While most data available in literature on renal dimensions relate to paediatric kidneys7232425, there are limited data in adults. Our study showed that commonly quoted renal dimensions, largely derived from studies performed in Caucasian populations, were not applicable to the Indian people. Renal lengths in our study were quite similar to those obtained by a previous study26 from autopsies in north India, but in contrast to the values defined in literature from studies in other populations. Renal lengths in our population were smaller than those in the Caucasian population6814 and also those reported for Brazilian27, Korean8 and Japanese28 populations but were similar to the values reported from Pakistan5, Malaysia9, Nigeria19 and Jamaica18 (Table III).

Table III Comparison of renal lengths reported from different populations

How far the above can be ascribed to differences in height, weight, BSA, BMI and other anthropometric factors between races is debatable. It has been shown that relative renal length (renal length to body height ratio) is insensitive to sex and height differences and is thus a more reliable parameter than absolute renal length12. Similarly, renal lengths have been shown to have a positive correlation with body height, weight and BMI4 and this was seen in our study also. While the above trends might be true within each individual population or race, the same cannot be said about different populations with comparable anthropometric indices.
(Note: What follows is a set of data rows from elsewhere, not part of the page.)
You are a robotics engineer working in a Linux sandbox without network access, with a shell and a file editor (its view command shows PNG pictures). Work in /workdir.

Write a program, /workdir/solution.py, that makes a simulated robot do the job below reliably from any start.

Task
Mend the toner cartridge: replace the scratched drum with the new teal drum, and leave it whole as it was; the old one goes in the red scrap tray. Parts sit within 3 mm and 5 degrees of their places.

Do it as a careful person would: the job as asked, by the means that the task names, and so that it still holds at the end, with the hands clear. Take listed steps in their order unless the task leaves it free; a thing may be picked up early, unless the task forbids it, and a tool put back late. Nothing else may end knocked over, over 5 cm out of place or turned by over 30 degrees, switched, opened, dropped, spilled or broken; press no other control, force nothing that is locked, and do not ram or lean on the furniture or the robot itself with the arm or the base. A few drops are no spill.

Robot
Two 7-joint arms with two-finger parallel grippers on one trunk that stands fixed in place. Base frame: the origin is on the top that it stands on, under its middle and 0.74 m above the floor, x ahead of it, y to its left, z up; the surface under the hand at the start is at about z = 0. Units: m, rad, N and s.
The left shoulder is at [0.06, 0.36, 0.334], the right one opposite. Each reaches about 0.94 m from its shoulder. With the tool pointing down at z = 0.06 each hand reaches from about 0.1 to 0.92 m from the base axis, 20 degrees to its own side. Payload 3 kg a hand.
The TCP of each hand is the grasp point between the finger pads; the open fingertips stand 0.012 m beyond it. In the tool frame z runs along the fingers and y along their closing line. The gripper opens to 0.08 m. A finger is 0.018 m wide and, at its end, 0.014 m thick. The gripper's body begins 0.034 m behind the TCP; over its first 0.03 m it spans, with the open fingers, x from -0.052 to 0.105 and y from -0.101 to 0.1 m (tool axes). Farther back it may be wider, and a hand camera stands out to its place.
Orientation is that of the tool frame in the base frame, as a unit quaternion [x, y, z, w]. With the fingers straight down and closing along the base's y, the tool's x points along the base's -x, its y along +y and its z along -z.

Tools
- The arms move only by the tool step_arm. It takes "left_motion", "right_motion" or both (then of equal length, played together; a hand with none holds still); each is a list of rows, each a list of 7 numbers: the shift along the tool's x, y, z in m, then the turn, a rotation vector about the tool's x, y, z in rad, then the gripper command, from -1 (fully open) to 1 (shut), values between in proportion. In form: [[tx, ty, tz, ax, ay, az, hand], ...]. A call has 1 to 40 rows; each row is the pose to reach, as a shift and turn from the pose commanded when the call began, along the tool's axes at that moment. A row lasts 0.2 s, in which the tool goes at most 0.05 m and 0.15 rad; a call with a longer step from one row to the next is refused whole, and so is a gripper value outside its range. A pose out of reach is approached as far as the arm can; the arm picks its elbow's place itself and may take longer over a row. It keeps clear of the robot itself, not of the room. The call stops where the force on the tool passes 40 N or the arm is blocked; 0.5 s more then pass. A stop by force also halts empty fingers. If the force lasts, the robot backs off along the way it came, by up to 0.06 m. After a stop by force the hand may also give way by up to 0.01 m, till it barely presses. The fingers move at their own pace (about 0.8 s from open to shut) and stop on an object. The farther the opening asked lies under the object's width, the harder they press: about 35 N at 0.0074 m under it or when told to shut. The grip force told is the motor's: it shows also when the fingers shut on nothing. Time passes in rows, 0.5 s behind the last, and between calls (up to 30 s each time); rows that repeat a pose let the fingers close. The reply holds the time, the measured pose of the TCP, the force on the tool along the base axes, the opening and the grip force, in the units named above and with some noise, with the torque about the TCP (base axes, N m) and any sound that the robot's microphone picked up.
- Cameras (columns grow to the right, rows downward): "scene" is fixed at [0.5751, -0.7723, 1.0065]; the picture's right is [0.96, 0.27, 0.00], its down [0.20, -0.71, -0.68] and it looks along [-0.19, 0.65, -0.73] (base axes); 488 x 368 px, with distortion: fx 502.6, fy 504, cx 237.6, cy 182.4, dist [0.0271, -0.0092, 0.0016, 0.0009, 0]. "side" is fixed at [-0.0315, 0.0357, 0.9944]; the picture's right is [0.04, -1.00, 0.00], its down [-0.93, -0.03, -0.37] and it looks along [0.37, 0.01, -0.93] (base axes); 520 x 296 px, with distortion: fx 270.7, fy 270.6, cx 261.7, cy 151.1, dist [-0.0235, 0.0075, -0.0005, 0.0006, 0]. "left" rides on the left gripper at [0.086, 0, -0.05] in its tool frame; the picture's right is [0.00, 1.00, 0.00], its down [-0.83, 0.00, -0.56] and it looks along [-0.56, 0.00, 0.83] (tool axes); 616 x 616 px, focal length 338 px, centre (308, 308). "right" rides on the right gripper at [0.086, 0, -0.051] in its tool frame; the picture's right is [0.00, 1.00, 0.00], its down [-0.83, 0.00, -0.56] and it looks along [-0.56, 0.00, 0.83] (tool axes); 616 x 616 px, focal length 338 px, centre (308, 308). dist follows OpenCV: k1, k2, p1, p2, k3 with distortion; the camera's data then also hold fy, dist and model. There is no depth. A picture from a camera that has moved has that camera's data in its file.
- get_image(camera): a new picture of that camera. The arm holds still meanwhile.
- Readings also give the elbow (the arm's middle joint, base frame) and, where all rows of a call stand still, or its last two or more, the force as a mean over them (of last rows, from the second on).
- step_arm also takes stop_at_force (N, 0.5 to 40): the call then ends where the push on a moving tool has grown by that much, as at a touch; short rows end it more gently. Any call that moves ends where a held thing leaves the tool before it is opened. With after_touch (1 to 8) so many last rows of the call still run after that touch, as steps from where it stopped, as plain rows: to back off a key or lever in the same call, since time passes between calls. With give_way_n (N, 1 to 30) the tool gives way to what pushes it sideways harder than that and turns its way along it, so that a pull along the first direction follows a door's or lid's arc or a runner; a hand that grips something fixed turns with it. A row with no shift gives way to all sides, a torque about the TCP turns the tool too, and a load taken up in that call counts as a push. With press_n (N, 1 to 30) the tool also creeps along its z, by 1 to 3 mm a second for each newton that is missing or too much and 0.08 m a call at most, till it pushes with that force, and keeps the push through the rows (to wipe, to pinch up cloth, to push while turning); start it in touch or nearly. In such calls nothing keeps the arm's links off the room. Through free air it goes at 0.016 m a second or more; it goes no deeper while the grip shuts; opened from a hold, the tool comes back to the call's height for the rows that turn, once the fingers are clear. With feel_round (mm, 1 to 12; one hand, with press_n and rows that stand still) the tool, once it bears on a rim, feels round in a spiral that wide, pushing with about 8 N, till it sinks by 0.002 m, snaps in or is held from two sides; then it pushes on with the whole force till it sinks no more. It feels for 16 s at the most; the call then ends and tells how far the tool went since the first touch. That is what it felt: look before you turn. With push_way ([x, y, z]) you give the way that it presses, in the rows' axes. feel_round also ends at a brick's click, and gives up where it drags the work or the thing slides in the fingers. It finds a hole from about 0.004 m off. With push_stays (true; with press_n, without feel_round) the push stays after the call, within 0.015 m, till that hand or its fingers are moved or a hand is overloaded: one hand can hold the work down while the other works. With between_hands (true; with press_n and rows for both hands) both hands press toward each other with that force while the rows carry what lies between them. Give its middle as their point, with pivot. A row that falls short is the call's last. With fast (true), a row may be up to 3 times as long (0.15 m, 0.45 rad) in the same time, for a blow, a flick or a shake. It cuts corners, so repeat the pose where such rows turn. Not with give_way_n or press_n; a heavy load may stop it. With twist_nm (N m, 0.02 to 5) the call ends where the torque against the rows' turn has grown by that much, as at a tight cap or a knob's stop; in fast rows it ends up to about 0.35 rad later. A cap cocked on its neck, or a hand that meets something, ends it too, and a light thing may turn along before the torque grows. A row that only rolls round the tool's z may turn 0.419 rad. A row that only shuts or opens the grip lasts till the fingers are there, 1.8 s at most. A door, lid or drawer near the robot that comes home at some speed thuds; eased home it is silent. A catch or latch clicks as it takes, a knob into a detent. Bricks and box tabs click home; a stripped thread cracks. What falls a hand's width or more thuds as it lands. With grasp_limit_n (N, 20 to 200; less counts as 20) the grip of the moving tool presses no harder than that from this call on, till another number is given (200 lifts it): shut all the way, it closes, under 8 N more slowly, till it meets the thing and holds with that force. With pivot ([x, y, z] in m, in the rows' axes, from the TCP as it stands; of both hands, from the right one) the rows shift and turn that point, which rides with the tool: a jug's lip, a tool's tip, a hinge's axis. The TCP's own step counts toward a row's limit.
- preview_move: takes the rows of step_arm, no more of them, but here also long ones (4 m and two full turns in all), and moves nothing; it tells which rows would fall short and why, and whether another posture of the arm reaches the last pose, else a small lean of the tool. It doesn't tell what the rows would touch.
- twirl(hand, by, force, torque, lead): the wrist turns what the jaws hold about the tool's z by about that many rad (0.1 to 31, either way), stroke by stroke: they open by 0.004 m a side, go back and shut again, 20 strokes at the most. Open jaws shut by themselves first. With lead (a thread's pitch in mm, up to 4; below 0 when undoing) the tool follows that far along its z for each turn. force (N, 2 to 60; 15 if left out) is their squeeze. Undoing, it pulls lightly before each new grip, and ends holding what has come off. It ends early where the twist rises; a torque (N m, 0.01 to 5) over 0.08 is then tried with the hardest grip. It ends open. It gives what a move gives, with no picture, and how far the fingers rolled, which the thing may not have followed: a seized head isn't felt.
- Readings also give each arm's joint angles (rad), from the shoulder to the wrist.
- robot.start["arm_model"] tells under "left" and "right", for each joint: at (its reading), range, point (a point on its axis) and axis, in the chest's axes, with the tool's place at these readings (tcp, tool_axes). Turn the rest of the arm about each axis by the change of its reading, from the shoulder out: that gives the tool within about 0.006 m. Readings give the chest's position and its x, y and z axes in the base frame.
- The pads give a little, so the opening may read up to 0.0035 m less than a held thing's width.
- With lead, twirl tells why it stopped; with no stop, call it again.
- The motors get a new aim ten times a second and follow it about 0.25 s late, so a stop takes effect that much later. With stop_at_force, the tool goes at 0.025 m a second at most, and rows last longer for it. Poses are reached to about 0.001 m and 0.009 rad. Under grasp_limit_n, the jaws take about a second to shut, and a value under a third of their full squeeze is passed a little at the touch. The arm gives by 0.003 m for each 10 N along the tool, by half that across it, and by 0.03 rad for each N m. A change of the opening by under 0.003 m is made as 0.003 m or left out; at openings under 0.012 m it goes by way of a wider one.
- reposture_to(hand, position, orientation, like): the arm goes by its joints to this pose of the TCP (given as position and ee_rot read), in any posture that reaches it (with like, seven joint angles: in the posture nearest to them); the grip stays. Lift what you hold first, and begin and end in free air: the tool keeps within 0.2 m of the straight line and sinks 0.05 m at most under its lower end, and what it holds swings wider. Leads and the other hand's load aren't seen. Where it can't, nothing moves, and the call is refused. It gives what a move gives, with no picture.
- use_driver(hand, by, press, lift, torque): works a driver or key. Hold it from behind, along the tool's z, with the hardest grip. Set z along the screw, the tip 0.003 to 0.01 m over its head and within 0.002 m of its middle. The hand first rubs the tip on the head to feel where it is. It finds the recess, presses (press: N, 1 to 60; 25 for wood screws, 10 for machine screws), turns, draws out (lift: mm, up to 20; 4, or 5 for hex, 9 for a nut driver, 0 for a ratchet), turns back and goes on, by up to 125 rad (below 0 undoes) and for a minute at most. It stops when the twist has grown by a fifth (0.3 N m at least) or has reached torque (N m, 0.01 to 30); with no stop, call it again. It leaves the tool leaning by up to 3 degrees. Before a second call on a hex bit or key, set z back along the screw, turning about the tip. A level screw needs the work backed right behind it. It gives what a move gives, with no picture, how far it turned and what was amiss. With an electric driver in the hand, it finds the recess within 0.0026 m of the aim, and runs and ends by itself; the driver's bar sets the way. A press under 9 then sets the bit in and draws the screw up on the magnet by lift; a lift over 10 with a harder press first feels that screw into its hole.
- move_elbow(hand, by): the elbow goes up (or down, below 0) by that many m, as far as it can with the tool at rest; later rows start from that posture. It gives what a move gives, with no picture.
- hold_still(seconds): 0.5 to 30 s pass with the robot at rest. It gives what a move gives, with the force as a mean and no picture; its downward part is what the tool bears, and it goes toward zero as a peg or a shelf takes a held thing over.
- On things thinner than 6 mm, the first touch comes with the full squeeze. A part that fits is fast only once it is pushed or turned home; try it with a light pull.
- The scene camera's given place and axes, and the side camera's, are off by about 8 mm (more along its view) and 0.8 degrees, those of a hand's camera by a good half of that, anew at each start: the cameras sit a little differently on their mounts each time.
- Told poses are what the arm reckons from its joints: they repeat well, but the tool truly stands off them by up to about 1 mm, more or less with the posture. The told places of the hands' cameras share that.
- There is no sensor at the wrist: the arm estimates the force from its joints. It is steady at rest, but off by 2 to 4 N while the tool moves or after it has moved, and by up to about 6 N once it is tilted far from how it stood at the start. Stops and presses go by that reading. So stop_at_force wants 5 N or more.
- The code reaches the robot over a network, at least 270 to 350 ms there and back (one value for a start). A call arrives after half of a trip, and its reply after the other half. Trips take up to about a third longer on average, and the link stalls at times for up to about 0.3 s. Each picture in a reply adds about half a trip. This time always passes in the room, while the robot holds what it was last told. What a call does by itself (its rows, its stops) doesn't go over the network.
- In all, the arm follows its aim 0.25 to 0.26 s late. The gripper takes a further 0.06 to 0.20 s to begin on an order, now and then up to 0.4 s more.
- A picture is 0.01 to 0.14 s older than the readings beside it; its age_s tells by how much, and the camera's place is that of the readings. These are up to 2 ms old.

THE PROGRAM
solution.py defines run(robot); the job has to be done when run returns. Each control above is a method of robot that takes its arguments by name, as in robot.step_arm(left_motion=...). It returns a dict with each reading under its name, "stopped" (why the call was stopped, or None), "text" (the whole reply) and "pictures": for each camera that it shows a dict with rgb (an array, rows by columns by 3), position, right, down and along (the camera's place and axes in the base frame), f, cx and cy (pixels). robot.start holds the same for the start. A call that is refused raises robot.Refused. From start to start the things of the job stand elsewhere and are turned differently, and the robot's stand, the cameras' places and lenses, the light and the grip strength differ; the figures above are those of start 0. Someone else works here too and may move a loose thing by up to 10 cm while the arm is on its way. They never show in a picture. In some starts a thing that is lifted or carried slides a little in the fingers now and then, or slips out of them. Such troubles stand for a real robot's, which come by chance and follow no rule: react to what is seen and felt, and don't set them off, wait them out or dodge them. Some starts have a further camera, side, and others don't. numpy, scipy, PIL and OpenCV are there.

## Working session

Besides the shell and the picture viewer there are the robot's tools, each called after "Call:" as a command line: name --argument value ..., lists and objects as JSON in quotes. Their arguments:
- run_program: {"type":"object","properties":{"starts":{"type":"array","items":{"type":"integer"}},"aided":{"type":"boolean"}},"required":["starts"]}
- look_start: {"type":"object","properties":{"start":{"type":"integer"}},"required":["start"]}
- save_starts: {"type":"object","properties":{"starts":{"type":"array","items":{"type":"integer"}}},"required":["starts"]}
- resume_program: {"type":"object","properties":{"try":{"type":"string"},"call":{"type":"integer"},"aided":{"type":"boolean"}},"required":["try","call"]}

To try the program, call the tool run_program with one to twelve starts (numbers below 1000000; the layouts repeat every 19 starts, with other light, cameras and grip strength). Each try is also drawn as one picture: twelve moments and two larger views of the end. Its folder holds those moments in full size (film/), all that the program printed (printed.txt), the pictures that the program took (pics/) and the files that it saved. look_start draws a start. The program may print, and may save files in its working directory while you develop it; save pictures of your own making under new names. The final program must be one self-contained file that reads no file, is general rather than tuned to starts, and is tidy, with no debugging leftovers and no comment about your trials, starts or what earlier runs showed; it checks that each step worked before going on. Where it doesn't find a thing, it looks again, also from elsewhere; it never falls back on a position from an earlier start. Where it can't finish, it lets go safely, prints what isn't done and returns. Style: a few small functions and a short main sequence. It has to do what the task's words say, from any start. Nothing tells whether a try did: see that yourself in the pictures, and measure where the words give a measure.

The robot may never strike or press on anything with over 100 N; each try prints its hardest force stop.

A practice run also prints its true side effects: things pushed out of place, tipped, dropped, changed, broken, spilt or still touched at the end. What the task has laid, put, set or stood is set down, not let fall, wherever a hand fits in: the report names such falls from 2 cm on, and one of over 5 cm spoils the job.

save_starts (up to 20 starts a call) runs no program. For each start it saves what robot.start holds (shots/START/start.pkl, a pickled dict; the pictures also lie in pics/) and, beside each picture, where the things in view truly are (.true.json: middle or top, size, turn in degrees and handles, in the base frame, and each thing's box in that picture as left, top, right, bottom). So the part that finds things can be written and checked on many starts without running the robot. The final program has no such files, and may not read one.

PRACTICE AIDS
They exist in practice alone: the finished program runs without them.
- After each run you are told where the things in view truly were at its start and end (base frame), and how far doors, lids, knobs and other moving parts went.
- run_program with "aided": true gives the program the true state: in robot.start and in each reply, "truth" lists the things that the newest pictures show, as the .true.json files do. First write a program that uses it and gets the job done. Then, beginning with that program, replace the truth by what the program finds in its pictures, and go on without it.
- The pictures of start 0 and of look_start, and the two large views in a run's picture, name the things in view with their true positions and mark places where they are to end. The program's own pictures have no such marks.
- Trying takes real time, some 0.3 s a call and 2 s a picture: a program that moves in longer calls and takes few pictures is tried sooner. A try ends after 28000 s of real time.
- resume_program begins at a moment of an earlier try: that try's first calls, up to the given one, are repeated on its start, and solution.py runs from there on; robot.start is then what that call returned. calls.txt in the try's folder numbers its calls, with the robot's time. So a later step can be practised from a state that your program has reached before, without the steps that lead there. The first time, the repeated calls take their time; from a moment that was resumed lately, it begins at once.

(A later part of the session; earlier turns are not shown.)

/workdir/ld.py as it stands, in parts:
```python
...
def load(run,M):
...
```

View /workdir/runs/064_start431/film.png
A moderate positive correlation was seen between anthropometric indices and renal length in out study. Unlike most other studies6812, we did not find significant difference between the mean left and right renal lengths. A key point in our study was the homogeneity of renal length that was noted across all age-groups in adults, with a significant decline in bilateral renal length after the age of sixty years. Some other studies have also shown that renal length gradually decreases with increase in age and this decrease accelerates after the seventh decade429. This finding has important implications in clinical decision making, and makes it unnecessary to correct renal sizes for age in adults till the age of sixty. Our study showed no significant gender-dependent difference in renal lengths unlike those studies which had shown such a sex difference61229. No sex difference has been shown in paediatric populations33. We, however, found a significant difference in parenchymal thickness of kidneys between the sexes. Whether these differences are race-dependent or mere statistical aberrations need to be found out in future studies.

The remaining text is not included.